Cherna Margolina with her daughters Beila and Sima

This is a picture of my grandmother on my father's side, Cherna Margolina, and two of her daughters, Beila (nee Margolina) and Sima Shevtsova (nee Margolina). This photo was taken in Kiev in 1920. My grandmother was born in Borispol village, about 30 kilometers from Kiev, in the 1860s. After she got married to my grandfather, Boruch Margolin, they moved to Borispol. He rented a mill and worked at it. My grandmother was a housewife. She was short and slim and she was very pretty when she was young. She didn't wear a wig or a shawl. She had thick curly hair. It was gray. She wore casual clothes in the fashion of that time. She liked dark skirts and white blouses with laces or embroidery. The only language my grandmother spoke was Yiddish and I never heard her say one word in Russian. There were seven children in the family. They were all born in Borispol. I don't know their dates of birth, but I can tell who was older or younger than my father. Rosa was the oldest. Then came two daughters, Sima and Nenia. Then my father Khaskel was born and then came his brothers Peretz and Shaya. The youngest was Beila, born in 1900. Sima married Samuel Shevtsov, a Jewish man from Kiev. They had two children: Sarra and Boris After she got married Sarra finished medical college and worked as a speech therapist in the children's hospital. Sima's family didn't observe any Jewish traditions or celebrate Jewish holidays. Sima's son died in a car accident at the age of about seven. He was hit by a car. Sima died of malaria in evacuation in the town of Nukha, Azerbaijan, in 1942. Sara and her family live in the USA. I have no information about them. Beila got married in Kiev in 1931. I don't remember what her last name in marriage was.

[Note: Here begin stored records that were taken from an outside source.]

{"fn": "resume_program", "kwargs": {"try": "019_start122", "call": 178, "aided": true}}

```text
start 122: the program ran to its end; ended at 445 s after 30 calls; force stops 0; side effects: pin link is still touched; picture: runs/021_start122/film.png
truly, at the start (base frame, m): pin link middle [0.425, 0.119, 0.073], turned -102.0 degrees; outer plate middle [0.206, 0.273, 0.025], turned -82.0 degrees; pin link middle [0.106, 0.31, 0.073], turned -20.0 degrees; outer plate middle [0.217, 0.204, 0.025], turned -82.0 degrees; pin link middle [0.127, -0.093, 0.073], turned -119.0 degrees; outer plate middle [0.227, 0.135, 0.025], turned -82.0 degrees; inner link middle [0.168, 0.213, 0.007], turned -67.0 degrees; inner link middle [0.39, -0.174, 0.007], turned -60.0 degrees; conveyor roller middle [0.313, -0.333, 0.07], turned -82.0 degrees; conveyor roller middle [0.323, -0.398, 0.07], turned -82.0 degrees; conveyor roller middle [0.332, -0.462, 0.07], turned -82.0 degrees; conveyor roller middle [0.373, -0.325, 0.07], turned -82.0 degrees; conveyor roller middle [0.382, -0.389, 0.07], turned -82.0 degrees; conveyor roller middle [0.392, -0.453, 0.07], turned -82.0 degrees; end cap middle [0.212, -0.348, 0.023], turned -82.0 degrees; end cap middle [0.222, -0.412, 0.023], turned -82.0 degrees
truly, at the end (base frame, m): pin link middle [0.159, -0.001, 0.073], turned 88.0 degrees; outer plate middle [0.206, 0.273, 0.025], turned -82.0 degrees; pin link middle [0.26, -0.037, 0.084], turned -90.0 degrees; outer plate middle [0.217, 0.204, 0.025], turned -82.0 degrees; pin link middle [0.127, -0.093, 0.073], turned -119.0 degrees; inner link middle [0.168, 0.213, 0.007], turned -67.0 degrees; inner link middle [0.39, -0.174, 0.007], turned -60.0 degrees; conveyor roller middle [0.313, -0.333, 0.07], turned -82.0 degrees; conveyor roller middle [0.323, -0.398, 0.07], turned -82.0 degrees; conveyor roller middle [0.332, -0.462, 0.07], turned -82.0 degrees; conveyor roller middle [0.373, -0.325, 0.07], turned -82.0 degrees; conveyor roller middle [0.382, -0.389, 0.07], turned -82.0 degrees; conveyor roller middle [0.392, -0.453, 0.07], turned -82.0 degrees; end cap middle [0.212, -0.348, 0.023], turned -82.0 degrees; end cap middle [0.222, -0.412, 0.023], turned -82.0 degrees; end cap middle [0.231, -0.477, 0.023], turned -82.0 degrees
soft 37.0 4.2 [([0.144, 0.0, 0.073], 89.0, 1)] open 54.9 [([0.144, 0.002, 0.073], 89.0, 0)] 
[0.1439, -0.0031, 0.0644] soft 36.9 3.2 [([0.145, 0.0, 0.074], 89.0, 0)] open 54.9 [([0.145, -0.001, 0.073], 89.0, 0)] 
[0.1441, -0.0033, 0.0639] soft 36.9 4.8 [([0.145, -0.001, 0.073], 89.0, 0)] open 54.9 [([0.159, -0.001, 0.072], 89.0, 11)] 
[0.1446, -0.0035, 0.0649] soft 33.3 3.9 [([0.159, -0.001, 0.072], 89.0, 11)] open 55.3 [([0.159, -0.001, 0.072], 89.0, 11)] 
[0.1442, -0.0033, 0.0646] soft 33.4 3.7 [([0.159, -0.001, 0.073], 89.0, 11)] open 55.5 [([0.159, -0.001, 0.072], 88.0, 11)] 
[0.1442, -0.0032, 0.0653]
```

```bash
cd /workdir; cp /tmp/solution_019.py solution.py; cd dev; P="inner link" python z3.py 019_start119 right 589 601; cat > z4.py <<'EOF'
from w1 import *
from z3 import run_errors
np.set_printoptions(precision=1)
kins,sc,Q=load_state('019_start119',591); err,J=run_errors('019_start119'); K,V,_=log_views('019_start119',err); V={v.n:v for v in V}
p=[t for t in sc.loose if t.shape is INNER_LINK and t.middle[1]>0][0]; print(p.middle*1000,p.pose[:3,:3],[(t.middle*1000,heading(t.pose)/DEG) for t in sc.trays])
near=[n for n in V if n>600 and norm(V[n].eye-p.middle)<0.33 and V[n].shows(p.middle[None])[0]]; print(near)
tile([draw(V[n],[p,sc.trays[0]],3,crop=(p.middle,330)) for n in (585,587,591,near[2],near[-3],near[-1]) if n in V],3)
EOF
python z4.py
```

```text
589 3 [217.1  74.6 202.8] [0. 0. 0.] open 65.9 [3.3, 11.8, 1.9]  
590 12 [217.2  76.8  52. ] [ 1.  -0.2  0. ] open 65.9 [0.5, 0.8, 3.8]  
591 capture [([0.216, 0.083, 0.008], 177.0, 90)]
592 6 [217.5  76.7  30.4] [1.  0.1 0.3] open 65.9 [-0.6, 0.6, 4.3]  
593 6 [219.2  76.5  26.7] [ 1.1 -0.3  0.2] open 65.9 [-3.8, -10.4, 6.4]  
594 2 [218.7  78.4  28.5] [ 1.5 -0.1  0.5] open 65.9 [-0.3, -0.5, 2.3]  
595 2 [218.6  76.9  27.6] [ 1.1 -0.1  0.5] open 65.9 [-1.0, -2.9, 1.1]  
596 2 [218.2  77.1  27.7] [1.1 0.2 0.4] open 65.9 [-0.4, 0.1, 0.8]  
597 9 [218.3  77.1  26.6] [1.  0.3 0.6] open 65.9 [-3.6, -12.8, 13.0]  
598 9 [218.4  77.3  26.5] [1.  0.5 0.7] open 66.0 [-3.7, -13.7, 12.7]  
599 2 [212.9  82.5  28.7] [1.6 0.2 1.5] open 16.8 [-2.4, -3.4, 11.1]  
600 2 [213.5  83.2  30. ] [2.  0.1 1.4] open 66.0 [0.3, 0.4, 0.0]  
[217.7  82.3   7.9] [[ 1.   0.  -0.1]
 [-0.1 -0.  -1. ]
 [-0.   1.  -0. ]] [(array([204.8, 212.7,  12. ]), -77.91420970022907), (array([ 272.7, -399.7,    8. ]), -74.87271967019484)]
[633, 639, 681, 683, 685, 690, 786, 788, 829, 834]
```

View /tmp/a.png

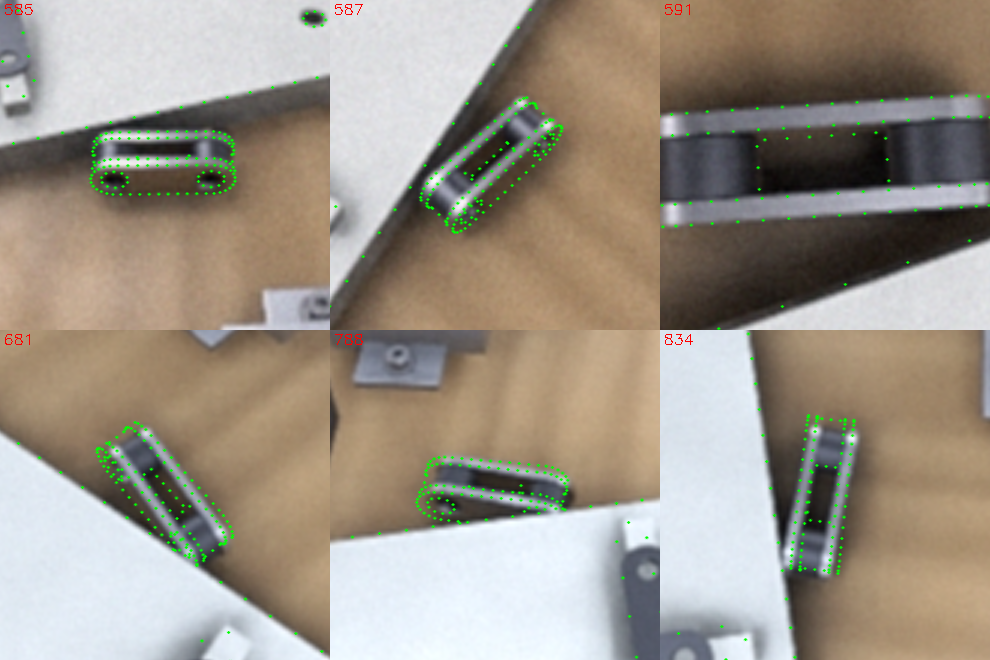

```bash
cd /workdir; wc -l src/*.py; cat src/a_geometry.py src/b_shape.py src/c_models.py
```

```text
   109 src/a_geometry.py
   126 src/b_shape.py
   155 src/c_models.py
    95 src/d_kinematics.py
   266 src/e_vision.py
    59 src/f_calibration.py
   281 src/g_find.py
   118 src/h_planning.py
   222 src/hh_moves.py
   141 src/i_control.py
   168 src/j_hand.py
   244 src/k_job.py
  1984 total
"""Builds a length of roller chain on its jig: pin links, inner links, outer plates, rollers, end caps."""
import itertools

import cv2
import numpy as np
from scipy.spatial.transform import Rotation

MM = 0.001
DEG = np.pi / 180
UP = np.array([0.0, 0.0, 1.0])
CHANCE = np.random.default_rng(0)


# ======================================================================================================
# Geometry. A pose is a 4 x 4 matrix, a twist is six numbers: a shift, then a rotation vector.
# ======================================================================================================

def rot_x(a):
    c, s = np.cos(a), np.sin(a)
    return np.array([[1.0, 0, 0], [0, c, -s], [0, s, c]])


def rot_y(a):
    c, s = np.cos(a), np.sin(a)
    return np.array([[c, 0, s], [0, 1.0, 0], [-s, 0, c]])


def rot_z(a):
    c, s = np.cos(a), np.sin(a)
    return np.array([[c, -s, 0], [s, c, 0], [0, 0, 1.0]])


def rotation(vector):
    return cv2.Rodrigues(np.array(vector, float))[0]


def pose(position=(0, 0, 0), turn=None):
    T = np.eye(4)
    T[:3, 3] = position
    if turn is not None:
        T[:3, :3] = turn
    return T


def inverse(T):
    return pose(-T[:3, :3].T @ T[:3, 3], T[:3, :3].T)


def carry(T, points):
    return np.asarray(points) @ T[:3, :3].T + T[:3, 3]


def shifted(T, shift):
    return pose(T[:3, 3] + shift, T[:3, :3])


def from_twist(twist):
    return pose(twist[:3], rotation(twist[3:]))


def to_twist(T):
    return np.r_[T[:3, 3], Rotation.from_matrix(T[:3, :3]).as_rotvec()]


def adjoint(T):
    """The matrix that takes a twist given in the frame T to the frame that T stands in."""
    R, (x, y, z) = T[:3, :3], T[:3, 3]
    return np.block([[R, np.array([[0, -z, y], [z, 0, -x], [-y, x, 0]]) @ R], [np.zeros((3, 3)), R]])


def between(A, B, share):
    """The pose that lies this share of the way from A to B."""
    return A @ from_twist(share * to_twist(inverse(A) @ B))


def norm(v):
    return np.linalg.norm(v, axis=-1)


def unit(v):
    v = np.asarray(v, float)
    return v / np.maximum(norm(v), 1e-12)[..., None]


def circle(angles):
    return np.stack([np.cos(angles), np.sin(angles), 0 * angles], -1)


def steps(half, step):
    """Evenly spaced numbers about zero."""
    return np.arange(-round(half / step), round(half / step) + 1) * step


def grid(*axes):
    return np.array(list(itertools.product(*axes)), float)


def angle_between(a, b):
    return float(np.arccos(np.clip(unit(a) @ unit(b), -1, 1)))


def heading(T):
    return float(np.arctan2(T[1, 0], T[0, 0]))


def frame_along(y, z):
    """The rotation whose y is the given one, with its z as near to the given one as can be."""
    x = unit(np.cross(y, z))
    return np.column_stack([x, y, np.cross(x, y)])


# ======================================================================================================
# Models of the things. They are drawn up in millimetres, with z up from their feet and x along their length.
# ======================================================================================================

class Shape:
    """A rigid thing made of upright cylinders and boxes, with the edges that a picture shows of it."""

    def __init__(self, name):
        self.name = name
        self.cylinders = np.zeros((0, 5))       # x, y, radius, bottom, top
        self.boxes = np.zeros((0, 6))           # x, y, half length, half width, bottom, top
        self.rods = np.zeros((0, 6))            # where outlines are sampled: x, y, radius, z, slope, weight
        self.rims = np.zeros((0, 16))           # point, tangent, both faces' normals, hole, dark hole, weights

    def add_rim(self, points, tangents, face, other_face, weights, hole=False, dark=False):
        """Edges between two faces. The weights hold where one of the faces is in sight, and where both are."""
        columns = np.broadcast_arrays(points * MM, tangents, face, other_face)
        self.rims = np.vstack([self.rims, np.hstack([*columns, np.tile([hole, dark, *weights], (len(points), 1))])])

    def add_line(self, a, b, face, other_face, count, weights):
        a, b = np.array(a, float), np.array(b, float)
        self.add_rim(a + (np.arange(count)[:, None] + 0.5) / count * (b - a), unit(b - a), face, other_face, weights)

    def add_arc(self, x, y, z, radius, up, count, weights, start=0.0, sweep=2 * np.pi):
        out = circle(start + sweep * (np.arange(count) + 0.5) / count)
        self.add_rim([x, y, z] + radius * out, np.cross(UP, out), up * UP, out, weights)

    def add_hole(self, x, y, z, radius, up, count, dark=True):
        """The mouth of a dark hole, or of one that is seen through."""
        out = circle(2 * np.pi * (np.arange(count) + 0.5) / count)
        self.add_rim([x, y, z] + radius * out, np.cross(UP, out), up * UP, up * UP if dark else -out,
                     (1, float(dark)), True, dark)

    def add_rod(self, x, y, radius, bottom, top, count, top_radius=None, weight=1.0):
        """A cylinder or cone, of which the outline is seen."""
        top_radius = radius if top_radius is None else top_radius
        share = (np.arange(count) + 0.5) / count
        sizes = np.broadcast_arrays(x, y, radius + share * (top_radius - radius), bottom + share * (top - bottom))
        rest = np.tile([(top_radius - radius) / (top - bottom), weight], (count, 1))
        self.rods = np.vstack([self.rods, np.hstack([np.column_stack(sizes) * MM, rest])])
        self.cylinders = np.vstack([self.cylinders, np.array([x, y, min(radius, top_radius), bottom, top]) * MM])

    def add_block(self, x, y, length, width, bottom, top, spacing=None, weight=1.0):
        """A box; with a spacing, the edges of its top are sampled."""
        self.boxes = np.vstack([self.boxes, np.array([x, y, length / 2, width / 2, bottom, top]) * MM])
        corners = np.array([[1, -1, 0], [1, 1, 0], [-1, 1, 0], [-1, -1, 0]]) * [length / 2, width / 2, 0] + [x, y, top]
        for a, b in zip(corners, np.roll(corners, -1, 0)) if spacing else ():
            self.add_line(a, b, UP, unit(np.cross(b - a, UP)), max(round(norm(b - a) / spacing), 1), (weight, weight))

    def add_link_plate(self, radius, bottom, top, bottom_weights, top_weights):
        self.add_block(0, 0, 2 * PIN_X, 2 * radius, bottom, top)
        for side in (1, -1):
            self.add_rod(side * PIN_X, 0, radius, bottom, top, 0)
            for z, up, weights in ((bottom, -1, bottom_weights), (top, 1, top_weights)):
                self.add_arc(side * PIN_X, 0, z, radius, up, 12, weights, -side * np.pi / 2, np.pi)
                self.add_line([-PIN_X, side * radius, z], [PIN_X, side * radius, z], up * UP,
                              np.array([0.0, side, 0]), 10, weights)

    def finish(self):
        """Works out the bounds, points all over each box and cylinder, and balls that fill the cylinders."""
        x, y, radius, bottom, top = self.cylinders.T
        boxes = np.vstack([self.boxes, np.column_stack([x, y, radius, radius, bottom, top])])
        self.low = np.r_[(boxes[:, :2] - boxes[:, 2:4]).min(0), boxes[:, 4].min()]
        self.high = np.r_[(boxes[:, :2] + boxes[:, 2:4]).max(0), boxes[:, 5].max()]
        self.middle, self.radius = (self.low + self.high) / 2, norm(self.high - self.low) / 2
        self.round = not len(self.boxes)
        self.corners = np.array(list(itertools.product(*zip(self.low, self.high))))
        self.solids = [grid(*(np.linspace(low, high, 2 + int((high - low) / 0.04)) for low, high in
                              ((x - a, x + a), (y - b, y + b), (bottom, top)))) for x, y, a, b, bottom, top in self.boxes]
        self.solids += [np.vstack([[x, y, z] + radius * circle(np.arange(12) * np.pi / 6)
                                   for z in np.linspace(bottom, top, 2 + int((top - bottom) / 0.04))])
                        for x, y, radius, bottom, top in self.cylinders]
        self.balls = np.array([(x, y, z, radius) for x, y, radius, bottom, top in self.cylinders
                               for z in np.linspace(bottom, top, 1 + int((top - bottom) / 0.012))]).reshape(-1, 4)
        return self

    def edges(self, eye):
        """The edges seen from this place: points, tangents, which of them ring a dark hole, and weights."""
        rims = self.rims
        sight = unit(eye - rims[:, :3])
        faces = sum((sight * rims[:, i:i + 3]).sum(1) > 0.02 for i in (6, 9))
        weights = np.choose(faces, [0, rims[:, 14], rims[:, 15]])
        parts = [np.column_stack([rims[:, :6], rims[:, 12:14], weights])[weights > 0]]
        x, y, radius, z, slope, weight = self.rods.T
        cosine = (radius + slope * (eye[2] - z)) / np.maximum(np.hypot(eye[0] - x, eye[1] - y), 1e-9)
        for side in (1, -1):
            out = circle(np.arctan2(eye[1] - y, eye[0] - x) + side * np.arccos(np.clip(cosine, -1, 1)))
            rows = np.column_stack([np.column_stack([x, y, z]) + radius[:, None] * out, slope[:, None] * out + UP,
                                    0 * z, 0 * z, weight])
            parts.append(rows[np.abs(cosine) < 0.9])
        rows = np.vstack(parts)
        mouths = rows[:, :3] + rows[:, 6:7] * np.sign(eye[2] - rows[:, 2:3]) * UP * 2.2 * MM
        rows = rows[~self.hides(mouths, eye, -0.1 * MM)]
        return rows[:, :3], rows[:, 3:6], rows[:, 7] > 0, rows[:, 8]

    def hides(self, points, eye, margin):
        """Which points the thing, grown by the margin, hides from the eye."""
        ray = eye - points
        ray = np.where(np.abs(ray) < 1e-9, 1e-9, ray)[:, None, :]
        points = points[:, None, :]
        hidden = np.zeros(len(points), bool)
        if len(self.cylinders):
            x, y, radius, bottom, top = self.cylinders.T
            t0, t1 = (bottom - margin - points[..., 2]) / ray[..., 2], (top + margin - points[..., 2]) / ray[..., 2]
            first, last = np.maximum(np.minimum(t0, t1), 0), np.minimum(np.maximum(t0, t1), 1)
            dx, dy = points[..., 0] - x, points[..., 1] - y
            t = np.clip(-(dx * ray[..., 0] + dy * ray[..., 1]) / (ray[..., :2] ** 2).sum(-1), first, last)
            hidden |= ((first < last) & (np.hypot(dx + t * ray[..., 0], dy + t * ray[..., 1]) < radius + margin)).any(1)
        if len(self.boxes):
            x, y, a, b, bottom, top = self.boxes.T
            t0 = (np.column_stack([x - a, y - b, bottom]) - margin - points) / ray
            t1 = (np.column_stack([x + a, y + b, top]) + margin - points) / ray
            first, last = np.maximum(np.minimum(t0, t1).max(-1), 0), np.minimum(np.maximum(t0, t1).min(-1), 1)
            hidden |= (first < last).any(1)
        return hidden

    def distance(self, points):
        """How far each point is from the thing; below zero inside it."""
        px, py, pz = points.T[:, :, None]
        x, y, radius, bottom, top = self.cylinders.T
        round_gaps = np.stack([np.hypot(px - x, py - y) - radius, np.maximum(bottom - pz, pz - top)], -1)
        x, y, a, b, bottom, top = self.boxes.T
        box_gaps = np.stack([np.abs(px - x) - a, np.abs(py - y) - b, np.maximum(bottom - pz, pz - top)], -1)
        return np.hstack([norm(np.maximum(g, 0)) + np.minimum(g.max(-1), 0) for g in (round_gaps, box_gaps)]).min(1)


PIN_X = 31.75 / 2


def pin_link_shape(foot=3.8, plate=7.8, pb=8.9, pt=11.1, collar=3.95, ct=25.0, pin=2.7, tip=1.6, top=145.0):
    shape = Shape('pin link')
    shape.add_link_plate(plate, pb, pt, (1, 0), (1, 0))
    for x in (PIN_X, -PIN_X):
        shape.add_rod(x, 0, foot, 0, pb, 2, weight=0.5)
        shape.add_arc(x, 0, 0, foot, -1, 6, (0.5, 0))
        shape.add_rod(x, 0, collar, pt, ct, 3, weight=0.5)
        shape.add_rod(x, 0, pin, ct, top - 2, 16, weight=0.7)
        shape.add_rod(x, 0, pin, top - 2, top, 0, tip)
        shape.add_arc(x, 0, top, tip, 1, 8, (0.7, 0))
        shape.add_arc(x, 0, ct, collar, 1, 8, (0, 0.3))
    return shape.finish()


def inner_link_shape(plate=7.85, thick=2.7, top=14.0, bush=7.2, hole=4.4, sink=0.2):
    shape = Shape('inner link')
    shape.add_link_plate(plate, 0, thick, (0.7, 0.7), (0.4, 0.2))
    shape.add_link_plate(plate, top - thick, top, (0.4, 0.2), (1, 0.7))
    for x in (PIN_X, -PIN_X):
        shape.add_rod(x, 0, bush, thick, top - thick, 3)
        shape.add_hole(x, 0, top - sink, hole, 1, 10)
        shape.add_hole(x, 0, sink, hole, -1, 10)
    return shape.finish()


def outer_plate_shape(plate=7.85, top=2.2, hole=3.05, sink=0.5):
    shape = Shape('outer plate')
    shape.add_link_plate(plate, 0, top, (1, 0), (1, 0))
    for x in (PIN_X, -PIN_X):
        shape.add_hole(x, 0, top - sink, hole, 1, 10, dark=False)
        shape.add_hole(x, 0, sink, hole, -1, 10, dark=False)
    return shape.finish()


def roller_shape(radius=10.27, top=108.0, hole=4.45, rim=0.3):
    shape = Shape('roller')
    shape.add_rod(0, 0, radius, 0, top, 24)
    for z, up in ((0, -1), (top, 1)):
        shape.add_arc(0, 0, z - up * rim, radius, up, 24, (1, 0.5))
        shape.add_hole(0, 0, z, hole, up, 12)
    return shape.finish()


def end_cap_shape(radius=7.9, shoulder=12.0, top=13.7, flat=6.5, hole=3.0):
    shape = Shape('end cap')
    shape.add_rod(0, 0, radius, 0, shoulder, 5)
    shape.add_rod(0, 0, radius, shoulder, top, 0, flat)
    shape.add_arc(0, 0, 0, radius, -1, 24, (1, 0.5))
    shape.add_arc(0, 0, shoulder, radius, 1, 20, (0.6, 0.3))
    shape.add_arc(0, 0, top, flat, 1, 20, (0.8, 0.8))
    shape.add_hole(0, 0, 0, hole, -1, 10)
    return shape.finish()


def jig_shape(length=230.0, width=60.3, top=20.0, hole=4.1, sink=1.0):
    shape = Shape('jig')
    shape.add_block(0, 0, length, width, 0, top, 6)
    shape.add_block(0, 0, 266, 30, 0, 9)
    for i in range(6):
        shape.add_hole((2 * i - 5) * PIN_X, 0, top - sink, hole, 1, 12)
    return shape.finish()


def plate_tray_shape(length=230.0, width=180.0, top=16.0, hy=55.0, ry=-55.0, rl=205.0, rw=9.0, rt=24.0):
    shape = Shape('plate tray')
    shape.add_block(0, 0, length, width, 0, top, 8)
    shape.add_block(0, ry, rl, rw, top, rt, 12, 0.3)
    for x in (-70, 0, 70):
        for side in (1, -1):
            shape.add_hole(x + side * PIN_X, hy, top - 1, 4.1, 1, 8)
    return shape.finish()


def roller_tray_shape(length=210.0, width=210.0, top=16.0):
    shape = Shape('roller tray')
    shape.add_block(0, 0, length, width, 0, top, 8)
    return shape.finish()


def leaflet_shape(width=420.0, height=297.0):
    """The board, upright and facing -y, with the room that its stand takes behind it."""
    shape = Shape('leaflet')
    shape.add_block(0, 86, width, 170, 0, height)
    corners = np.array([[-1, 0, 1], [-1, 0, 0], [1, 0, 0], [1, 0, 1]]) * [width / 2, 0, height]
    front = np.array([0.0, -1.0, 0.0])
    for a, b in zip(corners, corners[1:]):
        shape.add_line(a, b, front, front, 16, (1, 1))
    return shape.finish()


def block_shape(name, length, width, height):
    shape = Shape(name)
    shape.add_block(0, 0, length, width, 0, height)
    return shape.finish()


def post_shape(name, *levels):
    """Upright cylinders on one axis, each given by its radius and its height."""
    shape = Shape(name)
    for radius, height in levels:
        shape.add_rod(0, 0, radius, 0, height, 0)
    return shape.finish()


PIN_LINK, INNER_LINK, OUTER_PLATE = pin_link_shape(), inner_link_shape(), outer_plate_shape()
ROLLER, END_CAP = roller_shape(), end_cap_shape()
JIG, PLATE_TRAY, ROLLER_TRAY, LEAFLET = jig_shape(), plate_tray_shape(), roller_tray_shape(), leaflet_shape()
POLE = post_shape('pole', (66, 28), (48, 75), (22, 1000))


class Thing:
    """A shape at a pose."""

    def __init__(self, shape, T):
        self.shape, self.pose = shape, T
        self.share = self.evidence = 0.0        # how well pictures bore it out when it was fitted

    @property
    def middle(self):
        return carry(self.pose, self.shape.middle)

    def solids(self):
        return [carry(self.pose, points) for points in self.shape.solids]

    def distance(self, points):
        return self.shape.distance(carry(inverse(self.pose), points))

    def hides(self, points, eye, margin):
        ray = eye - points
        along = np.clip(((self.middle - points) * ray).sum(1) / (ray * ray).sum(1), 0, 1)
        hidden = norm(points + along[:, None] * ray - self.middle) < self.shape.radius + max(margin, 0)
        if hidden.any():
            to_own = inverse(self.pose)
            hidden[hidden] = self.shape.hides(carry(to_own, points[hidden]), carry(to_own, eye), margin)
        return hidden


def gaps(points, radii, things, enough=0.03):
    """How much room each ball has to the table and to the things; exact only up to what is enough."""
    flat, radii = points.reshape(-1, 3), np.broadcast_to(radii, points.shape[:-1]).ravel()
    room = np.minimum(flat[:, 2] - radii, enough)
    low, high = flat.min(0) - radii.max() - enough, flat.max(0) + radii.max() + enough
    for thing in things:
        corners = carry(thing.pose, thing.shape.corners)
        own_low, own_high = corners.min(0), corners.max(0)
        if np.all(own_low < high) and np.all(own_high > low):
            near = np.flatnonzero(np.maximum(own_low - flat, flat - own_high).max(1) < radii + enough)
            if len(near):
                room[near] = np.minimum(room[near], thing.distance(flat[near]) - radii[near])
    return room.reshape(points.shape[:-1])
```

Her older daughter, Fania, was born in 1932 and her son, Boris, was born in 1937. Beila didn't work after she got married. I don't remember her husband. Beila wasn't religious and her family didn't celebrate Jewish holidays or observe Jewish traditions. During the war she and her children were in evacuation in Nukha with us. After the war her family returned to Kiev. In 1989 Beila emigrated to Israel with her son's family. She died there in 1995.